Неизвестный не ответил, и весь путь наверх они проделали молча. С трудом поднялись по осыпи, вылезли из дыры, и здесь неизвестный отпустил плечо Свицкого, выпрямился и скрестил руки на груди. Скрипач поспешно отступил в сторону, оглянулся и впервые увидел, кого он вывел из глухого каземата.
У входа в подвал стоял невероятно худой, уже не имевший возраста человек. Он был без шапки, длинные седые волосы касались плеч. Кирпичная пыль въелась в перетянутый ремнем ватник, сквозь дыры на брюках виднелись голые, распухшие, покрытые давно засохшей кровью колени. Из разбитых, с отвалившимися головками сапог торчали чудовищно раздутые черные отмороженные пальцы. Он стоял, строго выпрямившись, высоко вскинув голову, и, не отрываясь, смотрел на солнце ослепшими глазами. И из этих немигающих пристальных глаз неудержимо текли слезы.
И все молчали. Молчали солдаты и офицеры, молчал генерал. Молчали бросившие работу женщины вдалеке, и охрана их тоже молчала, и все смотрели сейчас на эту фигуру, строгую и неподвижную, как памятник. Потом генерал что-то негромко сказал.

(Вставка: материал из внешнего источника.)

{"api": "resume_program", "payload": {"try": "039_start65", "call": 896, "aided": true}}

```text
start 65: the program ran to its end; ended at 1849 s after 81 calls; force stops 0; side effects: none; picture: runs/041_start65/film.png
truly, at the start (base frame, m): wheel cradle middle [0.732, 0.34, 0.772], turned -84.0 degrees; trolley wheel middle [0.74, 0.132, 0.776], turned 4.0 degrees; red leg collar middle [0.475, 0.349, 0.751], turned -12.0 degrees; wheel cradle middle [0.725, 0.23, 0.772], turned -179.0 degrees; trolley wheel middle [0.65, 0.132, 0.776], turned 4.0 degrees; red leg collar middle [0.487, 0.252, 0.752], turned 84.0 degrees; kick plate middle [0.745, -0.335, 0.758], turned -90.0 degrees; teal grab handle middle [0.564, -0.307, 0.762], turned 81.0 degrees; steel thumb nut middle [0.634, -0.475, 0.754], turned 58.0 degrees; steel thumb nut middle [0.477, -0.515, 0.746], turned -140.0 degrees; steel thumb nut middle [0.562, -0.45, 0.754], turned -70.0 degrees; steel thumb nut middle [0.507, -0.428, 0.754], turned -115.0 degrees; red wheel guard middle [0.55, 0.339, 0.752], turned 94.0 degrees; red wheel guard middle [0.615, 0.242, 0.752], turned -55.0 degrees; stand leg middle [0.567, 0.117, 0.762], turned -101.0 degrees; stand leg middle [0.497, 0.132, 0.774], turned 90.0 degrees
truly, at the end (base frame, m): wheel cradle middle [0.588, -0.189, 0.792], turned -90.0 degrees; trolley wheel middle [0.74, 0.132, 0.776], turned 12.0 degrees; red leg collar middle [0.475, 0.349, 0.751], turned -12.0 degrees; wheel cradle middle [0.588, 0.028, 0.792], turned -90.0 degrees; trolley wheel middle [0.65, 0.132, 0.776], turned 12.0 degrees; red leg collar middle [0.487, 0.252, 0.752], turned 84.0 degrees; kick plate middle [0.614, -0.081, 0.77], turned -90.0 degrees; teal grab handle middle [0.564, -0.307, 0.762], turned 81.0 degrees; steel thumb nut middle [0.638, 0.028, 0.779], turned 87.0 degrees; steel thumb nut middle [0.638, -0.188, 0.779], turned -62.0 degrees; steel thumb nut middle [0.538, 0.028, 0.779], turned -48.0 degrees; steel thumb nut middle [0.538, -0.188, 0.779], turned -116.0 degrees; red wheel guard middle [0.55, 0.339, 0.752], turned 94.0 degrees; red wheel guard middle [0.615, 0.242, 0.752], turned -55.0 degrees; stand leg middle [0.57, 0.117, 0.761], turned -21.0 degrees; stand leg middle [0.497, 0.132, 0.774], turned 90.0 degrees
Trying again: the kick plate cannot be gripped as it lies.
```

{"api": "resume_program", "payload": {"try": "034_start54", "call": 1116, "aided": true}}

— Назовите ваше звание и фамилию, — перевел Свицкий.
— Я — русский солдат.
Голос позвучал хрипло и громко, куда громче, чем требовалось: этот человек долго прожил в молчании и уже плохо управлял своим голосом. Свицкий перевел ответ, и генерал снова что-то спросил.
— Господин генерал настоятельно просит вас сообщить свое звание и фамилию...
Голос Свицкого задрожал, сорвался на всхлип, и он заплакал и плакал, уже не переставая, дрожащими руками размазывая слезы по впалым щекам.
Неизвестный вдруг медленно повернул голову, и в генерала уперся его немигающий взгляд. И густая борода чуть дрогнула в странной торжествующей насмешке:
— Что, генерал, теперь вы знаете, сколько шагов в русской версте?
Это были последние его слова. Свицкий переводил еще какие-то генеральские вопросы, но неизвестный молчал, по-прежнему глядя на солнце, которого не видел.
Подъехала санитарная машина, из нее поспешно выскочили врач и два санитара с носилками. Генерал кивнул, врач и санитары бросились к неизвестному. Санитары раскинули носилки, а врач что-то сказал, но неизвестный молча отстранил его и пошел к машине.
Он шел строго и прямо, ничего не видя, но точно ориентируясь по звуку работавшего мотора. И все стояли на своих местах, и он шел один, с трудом переставляя распухшие, обмороженные ноги.
И вдруг немецкий лейтенант звонко и напряженно, как на параде, выкрикнул команду, и солдаты, щелкнув каблуками, четко вскинули оружие "на караул". И немецкий генерал, чуть помедлив, поднес руку к фуражке.
А он, качаясь, медленно шел сквозь строй врагов, отдававших ему сейчас высшие воинские почести. Но он не видел этих почестей, а если бы и видел, ему было бы уже все равно. Он был выше всех мыслимых почестей, выше славы, выше жизни и выше смерти.
Страшно, в голос, как по покойнику, закричали, завыли бабы. Одна за другой они падали на колени в холодную апрельскую грязь. Рыдая, протягивали руки и кланялись до земли ему, последнему защитнику так и не покорившейся крепости.
А он брел к работающему мотору, спотыкаясь и оступаясь, медленно передвигая ноги. Подогнулась и оторвалась подошва сапога, и за босой ногой тянулся теперь легкий кровавый след. Но он шел и шел, шел гордо и упрямо, как жил, и упал только тогда, когда дошел.
Возле машины.
Он упал на спину, навзничь, широко раскинув руки, подставив солнцу невидящие, широко открытые глаза. Упал свободным и после жизни, смертию смерть поправ."